Dataproc is Google Cloud’s fully managed Apache Spark and Hadoop service. NVIDIA RAPIDS Accelerator for Apache Spark is available on Dataproc, allowing users to accelerate data processing and machine learning workloads using GPUs. This integration is fully supported by Google Cloud and enables users to run their Spark workloads with optimized performance and efficiency.

This guide provides step by step instructions for getting started with using the RAPIDS Accelerator for a Dataproc cluster. We start with an Ubuntu based OS to run the Google CLI for connecting and interacting with a Dataproc cluster and Google storage buckets. We then use the spark-rapids Java Archive (jar) file to integrate the necessary dependencies and classes which enable GPU acceleration of Apache Spark workloads. The jar file is uploaded to the Google Cloud storage bucket and subsequently loaded at cluster creation time. Once the cluster is created, we can then submit a GPU accelerated Spark job/application.
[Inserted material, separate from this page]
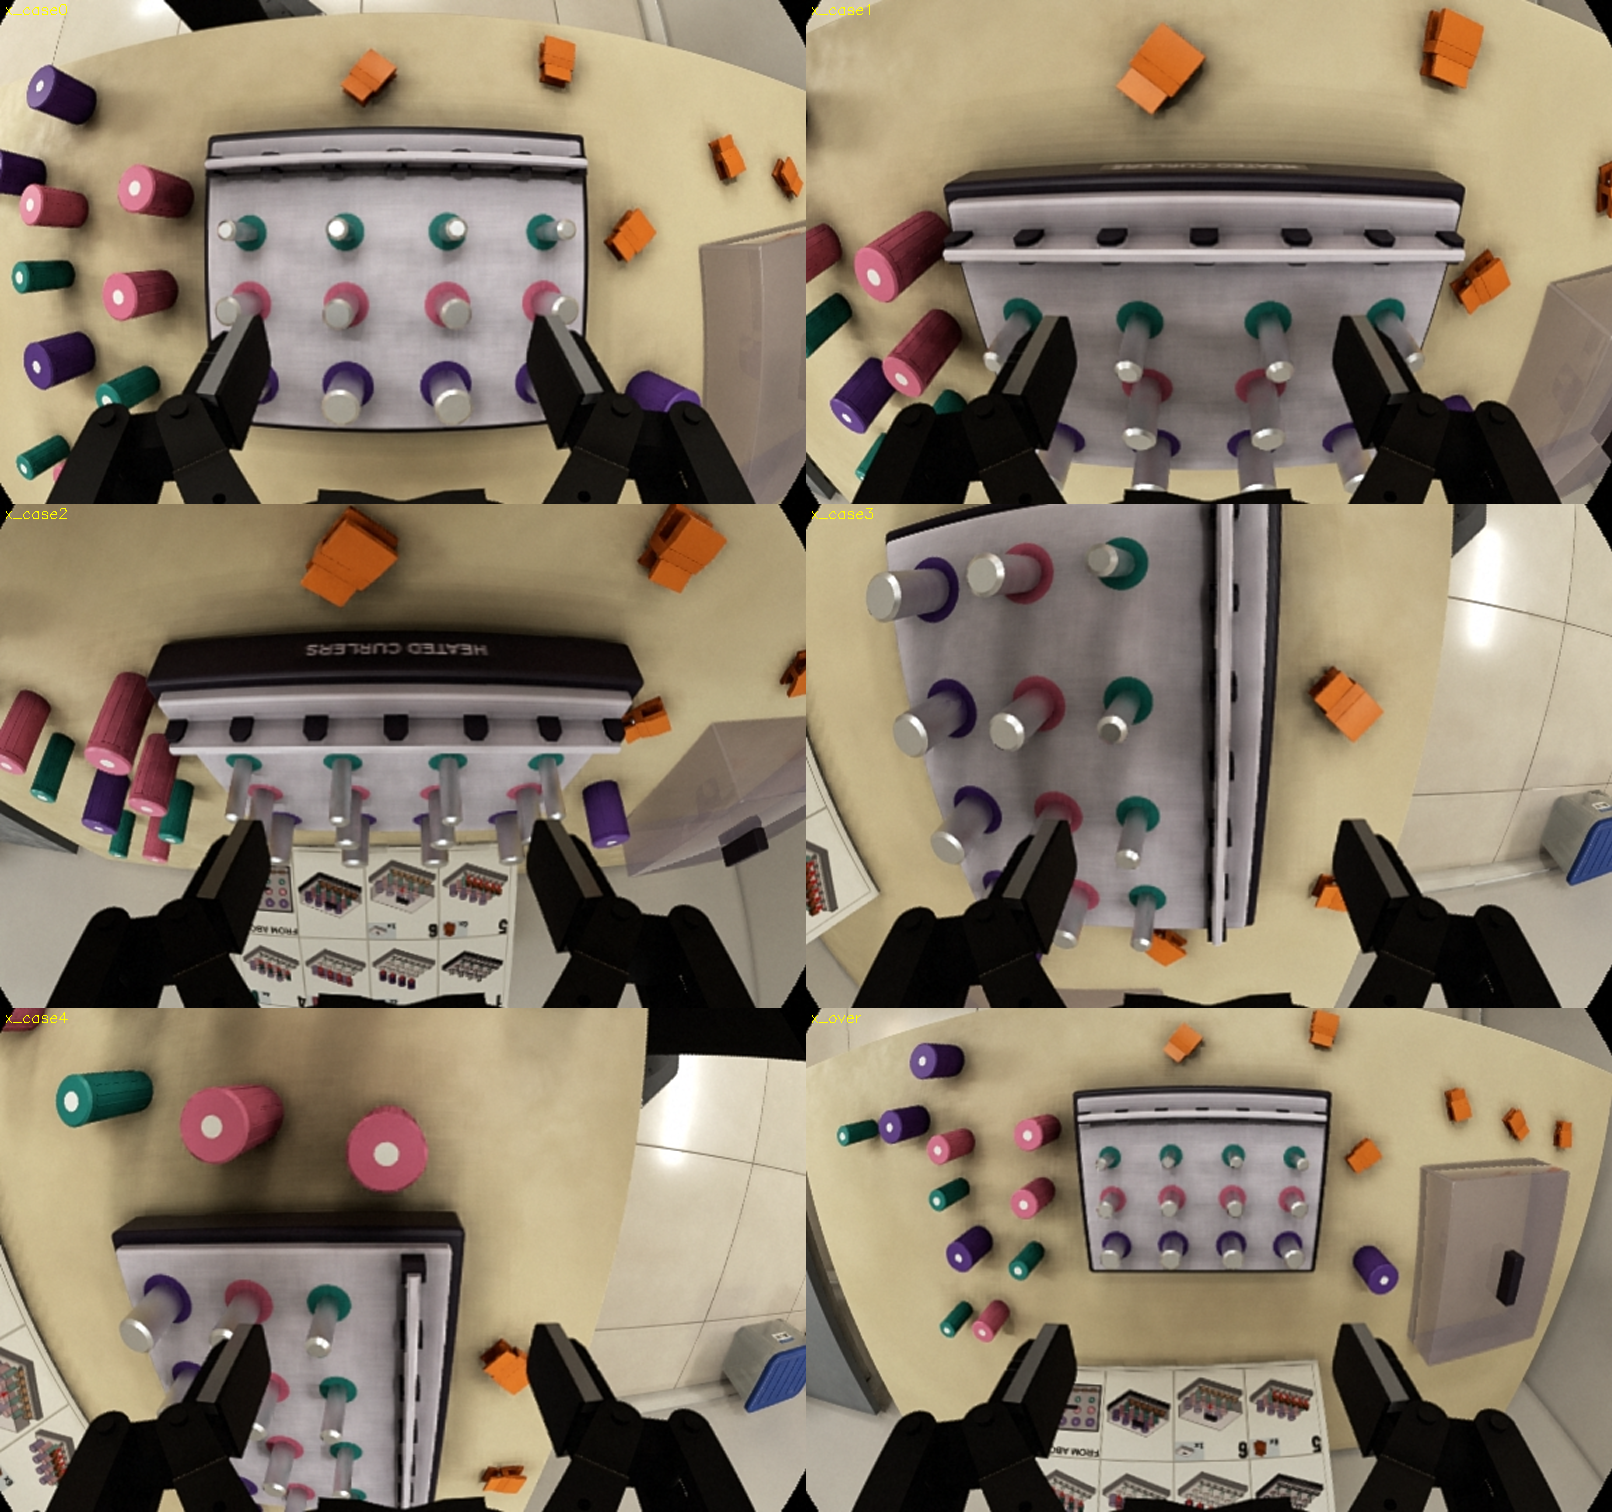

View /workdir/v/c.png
Prior to getting started with the RAPIDS Accelerator for Apache Spark on Dataproc ensure you have the following prerequisites:

Note

Other Operating Systems will function, but the below steps require Ubuntu.

From an Ubuntu OS with the above prerequisites, use the gcloud init command to validate and connect to a Google Cloud project and region with Dataproc enabled.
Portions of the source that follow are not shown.